Australian stocks underperformed global peers in 2025

There are two ways to look at the performance of the Australian stock market in 2025: half full or half empty.
As of Tuesday afternoon, the ASX200 was on track to return 6.7 per cent for the year, or 10.3 per cent when dividends are included.
However, the performance of the local stock market was its worst since the 2022 loss and also underperformed compared to the stock markets of many other developed countries.
While the US’s S&P500 index was on track to gain 17.4 percent in 2025, similar indices of the UK, Japan, Germany, Canada and Hong Kong, as well as the global indicator known as the MSCI World Index, were on track to gain more than 20 percent.
One of the few markets where the ASX200 was likely to outperform was New Zealand, where the NZ50 was up 3.1 per cent.
Moomoo market strategist Jessica Amir said relative metrics showed Australians needed to invest beyond their local market.
“Australians would do well to seriously consider why they are not exposed to the NASDAQ 100 and consider being a bit more visible,” Ms Amir said.
“Because the world’s largest companies are investing heavily in AI, they are leading the world and developing AI, and they are the biggest beneficiaries of the development of AI, which is a multi-trillion-dollar industry.”
The NASDAQ 100, which increased by 21.5 percent throughout the year as of Tuesday, includes technology giants such as Amazon, Meta, Microsoft and Alphabet, as well as automobile manufacturer Tesla.
“If you stay boring and complacent and stay in the ASX200 you’ll probably get another year of mediocre returns,” Ms Amir said.
But Ms Amir added that the Australian market offers some opportunities, including ways to play the AI trade, such as investing in companies that extract critical minerals needed to build AI.
“I won’t say BHP, most of their money is from iron ore, but they make a lot of money from copper and a small amount from gold,” he said.
“You could be looking at other pure copper companies, platinum, palladium and silver.”
There are also exchange-traded funds, such as Aberdeen’s GLTR, that offer exposure to a basket of physical metals gold, silver, platinum and palladium, Ms. Amir said.

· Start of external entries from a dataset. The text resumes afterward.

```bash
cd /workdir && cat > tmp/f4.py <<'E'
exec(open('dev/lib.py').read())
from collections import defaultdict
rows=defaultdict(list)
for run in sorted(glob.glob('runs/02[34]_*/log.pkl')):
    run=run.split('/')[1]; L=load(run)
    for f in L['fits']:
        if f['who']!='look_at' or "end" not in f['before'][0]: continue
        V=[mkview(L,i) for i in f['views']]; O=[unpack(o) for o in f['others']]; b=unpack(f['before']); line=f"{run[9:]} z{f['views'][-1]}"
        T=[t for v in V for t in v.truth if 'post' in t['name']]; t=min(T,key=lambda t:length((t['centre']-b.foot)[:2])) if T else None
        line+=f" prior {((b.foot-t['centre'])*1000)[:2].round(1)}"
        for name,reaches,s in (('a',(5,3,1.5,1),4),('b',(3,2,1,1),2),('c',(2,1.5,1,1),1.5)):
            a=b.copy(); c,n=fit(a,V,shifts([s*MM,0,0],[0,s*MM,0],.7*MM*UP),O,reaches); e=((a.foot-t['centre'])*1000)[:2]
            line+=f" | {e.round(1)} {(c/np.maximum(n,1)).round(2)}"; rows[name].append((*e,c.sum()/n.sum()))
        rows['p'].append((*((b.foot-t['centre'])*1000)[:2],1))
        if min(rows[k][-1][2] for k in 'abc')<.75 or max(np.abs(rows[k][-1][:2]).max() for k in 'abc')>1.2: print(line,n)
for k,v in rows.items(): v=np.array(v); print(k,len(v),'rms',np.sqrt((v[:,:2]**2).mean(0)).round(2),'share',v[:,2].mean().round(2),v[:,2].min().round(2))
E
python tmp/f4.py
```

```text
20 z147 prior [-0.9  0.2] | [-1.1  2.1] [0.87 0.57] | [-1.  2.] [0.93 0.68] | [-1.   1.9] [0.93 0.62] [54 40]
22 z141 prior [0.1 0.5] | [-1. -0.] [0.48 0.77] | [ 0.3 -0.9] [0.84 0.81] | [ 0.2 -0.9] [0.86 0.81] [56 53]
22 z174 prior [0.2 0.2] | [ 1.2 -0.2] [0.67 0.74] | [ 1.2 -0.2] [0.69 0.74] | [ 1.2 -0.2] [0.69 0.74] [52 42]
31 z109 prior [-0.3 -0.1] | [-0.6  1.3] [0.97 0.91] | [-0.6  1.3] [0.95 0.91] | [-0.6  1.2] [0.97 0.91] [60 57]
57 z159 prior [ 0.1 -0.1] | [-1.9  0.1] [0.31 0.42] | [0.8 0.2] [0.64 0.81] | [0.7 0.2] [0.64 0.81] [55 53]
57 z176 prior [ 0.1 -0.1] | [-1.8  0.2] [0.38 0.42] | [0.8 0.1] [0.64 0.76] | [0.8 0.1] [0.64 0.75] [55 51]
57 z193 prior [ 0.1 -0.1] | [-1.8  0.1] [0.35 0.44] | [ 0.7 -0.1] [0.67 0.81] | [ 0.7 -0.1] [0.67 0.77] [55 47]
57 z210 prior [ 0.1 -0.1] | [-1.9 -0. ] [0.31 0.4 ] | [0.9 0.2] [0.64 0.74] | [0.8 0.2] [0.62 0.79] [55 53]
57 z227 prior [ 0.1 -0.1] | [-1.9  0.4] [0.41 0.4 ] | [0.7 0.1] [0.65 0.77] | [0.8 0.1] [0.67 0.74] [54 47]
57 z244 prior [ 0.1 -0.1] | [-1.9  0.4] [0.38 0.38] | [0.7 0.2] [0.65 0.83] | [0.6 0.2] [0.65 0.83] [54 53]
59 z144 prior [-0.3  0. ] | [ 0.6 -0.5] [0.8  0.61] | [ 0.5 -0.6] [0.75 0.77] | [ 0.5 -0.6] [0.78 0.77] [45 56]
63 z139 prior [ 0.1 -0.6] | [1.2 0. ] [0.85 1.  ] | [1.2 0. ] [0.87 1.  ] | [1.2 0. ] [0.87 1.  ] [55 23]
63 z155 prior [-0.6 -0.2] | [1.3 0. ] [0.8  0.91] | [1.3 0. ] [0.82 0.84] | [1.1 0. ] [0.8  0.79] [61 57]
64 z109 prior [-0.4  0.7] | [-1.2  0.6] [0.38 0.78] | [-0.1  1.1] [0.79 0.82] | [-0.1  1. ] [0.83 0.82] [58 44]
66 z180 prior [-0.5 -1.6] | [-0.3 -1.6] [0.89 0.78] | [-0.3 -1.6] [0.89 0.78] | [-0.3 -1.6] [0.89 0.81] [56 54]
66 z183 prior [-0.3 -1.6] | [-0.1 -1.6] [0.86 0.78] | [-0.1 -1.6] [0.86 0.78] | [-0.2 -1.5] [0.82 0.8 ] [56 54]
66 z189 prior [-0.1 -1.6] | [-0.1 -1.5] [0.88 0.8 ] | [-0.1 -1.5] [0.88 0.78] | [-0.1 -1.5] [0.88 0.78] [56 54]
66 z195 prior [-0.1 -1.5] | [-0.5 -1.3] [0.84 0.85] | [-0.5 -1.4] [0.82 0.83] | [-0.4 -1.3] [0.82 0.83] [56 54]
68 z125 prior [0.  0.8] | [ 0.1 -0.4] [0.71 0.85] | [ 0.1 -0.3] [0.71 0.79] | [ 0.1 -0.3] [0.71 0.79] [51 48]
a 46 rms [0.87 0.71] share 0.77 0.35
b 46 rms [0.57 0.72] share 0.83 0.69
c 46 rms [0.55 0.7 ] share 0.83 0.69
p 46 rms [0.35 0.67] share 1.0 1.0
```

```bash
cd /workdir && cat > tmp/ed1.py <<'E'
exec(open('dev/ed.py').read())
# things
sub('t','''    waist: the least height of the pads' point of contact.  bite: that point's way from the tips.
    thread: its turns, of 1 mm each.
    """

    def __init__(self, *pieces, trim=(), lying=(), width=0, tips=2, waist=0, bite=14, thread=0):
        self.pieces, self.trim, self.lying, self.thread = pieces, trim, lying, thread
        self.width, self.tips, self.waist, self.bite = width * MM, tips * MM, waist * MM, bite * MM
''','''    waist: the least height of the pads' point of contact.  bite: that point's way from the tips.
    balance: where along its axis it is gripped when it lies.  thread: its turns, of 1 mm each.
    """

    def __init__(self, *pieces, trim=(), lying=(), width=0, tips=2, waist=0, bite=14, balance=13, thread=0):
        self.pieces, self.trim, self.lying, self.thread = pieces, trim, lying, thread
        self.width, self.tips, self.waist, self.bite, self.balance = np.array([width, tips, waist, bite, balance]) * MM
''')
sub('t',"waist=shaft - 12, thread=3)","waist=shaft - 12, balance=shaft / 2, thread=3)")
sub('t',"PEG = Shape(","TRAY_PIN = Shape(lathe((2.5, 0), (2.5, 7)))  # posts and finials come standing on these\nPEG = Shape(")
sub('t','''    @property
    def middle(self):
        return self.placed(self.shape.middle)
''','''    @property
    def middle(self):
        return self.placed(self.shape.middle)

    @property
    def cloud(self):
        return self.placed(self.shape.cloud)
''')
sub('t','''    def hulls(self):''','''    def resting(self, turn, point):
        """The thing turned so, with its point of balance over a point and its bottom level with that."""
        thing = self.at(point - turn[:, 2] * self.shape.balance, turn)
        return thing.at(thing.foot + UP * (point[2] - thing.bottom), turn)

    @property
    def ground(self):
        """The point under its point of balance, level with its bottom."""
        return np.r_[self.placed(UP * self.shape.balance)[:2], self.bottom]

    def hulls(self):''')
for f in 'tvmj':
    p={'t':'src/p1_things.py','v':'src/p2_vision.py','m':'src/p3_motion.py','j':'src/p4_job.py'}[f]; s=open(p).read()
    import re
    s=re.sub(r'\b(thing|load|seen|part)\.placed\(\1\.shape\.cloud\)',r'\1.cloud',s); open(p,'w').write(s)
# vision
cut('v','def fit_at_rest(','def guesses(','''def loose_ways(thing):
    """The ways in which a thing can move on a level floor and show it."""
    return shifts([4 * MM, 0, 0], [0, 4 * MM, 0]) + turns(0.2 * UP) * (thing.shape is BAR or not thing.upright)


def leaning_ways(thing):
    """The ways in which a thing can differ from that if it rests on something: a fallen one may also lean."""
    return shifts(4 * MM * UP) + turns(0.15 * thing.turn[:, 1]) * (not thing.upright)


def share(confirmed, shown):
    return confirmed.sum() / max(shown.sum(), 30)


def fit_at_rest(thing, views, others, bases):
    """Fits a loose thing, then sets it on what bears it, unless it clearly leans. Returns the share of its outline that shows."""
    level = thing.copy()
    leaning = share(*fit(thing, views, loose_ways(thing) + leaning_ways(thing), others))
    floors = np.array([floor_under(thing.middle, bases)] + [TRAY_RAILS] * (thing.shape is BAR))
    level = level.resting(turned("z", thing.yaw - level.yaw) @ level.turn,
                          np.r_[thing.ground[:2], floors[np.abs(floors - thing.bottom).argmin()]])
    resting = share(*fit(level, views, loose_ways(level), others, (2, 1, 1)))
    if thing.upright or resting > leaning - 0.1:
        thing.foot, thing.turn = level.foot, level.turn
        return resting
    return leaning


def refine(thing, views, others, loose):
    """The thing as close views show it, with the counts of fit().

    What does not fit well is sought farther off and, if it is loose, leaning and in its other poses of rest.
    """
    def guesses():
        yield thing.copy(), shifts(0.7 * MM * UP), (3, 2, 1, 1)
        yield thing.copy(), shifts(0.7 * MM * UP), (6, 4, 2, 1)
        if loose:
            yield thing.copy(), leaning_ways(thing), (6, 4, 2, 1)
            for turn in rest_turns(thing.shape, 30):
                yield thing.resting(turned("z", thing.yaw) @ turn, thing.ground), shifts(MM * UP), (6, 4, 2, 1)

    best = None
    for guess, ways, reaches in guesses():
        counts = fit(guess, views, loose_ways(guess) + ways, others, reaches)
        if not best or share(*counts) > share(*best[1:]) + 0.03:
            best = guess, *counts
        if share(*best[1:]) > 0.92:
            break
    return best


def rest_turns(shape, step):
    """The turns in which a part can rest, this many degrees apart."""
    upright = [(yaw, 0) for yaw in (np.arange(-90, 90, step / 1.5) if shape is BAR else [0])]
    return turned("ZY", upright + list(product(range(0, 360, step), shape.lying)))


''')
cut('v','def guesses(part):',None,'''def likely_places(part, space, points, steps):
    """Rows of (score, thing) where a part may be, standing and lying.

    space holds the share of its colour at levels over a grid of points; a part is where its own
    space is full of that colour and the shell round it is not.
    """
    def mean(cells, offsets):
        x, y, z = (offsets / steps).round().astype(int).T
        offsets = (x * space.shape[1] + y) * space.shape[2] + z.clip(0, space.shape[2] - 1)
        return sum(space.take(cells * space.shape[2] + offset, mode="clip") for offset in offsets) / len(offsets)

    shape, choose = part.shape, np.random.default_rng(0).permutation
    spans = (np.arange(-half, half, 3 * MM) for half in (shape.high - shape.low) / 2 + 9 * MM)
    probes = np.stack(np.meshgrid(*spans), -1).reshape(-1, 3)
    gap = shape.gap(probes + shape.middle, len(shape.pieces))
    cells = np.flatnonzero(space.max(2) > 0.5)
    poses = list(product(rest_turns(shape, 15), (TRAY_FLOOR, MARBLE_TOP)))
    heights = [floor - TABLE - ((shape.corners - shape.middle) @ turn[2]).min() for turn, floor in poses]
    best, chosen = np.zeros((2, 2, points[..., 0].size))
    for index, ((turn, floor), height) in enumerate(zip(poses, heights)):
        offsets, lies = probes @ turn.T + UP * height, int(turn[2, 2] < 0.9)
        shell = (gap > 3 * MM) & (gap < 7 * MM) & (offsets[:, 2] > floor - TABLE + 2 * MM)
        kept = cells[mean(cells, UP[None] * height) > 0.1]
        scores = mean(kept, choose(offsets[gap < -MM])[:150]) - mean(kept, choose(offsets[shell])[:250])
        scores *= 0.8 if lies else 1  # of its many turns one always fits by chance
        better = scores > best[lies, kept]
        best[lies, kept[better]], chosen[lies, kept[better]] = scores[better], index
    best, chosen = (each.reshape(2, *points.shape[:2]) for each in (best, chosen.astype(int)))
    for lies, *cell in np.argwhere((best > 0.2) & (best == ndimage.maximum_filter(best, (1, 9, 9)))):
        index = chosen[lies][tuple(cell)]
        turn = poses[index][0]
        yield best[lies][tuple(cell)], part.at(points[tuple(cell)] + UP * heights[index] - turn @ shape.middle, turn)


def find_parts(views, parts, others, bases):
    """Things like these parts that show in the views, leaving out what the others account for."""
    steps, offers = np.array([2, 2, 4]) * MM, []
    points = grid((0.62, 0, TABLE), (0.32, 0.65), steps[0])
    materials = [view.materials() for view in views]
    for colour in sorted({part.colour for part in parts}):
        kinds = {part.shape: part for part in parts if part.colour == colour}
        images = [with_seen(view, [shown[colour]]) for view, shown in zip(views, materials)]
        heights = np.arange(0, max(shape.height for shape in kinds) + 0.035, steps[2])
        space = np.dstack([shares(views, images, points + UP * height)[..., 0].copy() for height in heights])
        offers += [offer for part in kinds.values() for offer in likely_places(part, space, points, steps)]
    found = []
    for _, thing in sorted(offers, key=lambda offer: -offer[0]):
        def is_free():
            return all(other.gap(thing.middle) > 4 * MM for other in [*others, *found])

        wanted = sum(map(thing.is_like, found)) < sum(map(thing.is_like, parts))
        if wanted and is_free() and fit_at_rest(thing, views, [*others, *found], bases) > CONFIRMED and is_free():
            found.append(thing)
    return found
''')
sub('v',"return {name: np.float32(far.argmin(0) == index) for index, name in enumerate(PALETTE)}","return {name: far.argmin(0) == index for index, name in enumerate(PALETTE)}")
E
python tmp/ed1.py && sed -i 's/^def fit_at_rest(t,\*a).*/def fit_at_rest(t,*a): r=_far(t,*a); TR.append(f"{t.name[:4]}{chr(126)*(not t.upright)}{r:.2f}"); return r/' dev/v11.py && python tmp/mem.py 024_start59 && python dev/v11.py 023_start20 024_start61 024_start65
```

Rory Hunter, head of emerging and smaller companies at boutique Australian investment manager SG Hiscock & Company, has a similar view.
“The opportunity in critical minerals today is one of the most compelling themes we see anywhere in global markets,” he said.
“The structural drivers behind this are strong and we expect this to continue in the coming years.”
Small-scale gold and critical mineral miners, many of whom are listed on the ASX, should benefit from growing AI investment and energy transition needs, he said.
“If you look at global trends, the magnitude of AI-related capital expenditure and the structure of energy generation and transmission required to support this, the demand profile for key commodities such as copper, silver, uranium and a suite of more niche critical minerals is becoming increasingly stronger.”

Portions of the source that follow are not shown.